Introduction
Here, we use mitochondrial DNA to track the diversity and population structure of the European starling (Sturnus vulgaris ) in three geographically independent invasive ranges throughout the world. European starlings are native to Eurasia, yet over the last 163 years have been strikingly successful at living outside of its native range in North America, South Africa, and Australia (Jenkins, 1977). They are part of the family Sturnidae and order Passeriformes(Feare, 1984). Although this group is historically found in the Palearctic, their success as an invasive species and their multiple introductions have led to their existence on every continent, except for Antarctica (BirdLife International, 2016; Sulliven, 2009). Their invasion success likely results from a suite of life-history and behavioral traits that facilitate their ecological flexibility. For example, they are often classified as diet generalists, preferring insects, but they will eat most other foods depending on availability of resources (Cabe, 1993). There is some indication that they are not as successful in urban areas and not complete diet generalists but have been able to adapt to surroundings in order to exploit the environment (Mennechez and Clergeau, 2006). They are cavity nesters utilizing natural features such as crevasses and trees but can also nest in man-made structures allowing them to breed in rural and urban environments (Cabe, 1993). Starlings benefit from associations with other species; they are commensal with humans and are often found around livestock that disturb the soil with their hooves, exposing invertebrates to starlings (East and Pottinger, 1975). They normally lay one or two broods a year, which include between three and six eggs (Cabe, 1993). Another unique feature that likely plays a role in the ability of the European starlings to expand into new localities is their ability to migrate (Cabe, 1993).

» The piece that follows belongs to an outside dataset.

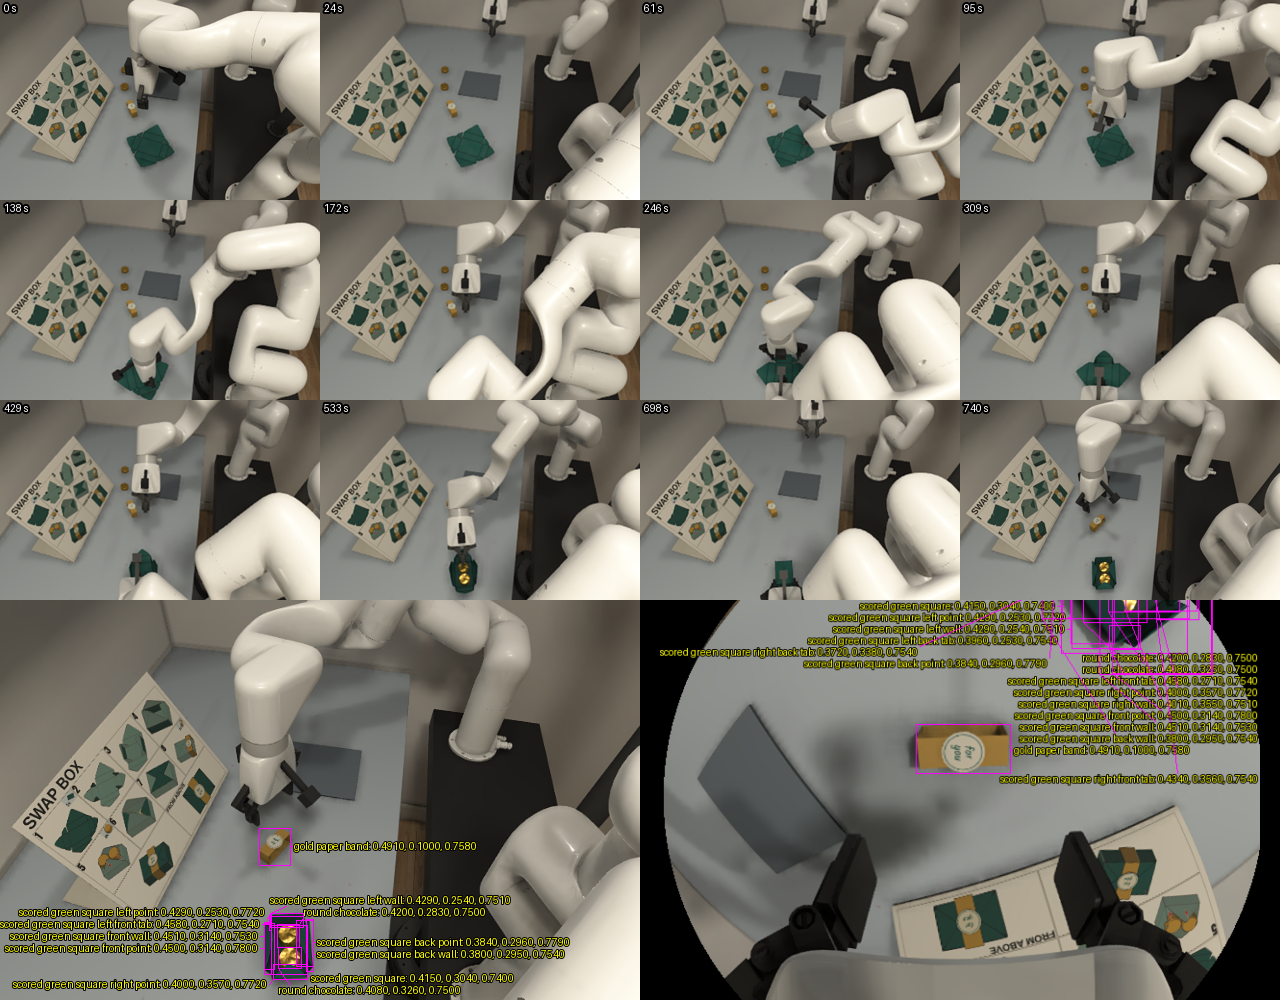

Although not all starlings are migratory (e.g. in Australia and New Zealand, Higgins et al. 2006), it has been shown that there is a great deal of variation and that individuals can be differentially migratory from year to year (Cabe, 1993; Feare, 1984).
European starlings were introduced to North America in 1890 as part of an American Acclimatization Society initiative to populate Central Park with the birds from Shakespeare’s plays (Cabe, 1993). There were many species of birds mentioned in Shakespeare, but not all were able to survive and thrive in the new North American climate. The initial introduction consisted of approximately 60 individuals released in 1890 and 40 more in 1891, leading to a total of ~100 individuals released into Central Park in New York City (Cabe, 1993). From this founding population, starlings have expanded their range across all of North America where their current population exceeds 200 million individuals, over one-third of the global population of this species (Feare, 1984). This range expansion that has taken place in the last 128 years, demonstrating that they are able to rapidly adapt to new surroundings and are incredibly versatile.
Other starling introductions from the 19th century have been previously studied using genetics, including the mid-19th century Australian introduction (Rollins et al, 2009; Rollins et al, 2011; Rollins et al, 2016) and the late 19th century South African introduction (Berthouly-Salazar et al, 2013). During introductions, the often small number of founding individuals may result in a genetic bottleneck and, therefore, these populations are likely to have lower genetic diversity than those in the native range. This was demonstrated using data from the UK and Australia (Rollins et al, 2011). However, because multiple introductions were made to Australia (Jenkins 1959), and these occurred prior to and had a greater number of propagules than the New York introduction, we predict that the genetic diversity of the North American population will be lower than that of Australia. It is also of note that populations of North American and Australian birds increased exponentially following introduction (Bitton and Graham, 2014; Long, 1981), which may mitigate loss of genetic diversity from the founder population. In Australia, population expansion has been limited by large expanses of arid environment, which may have affected population growth and expansion on this continent.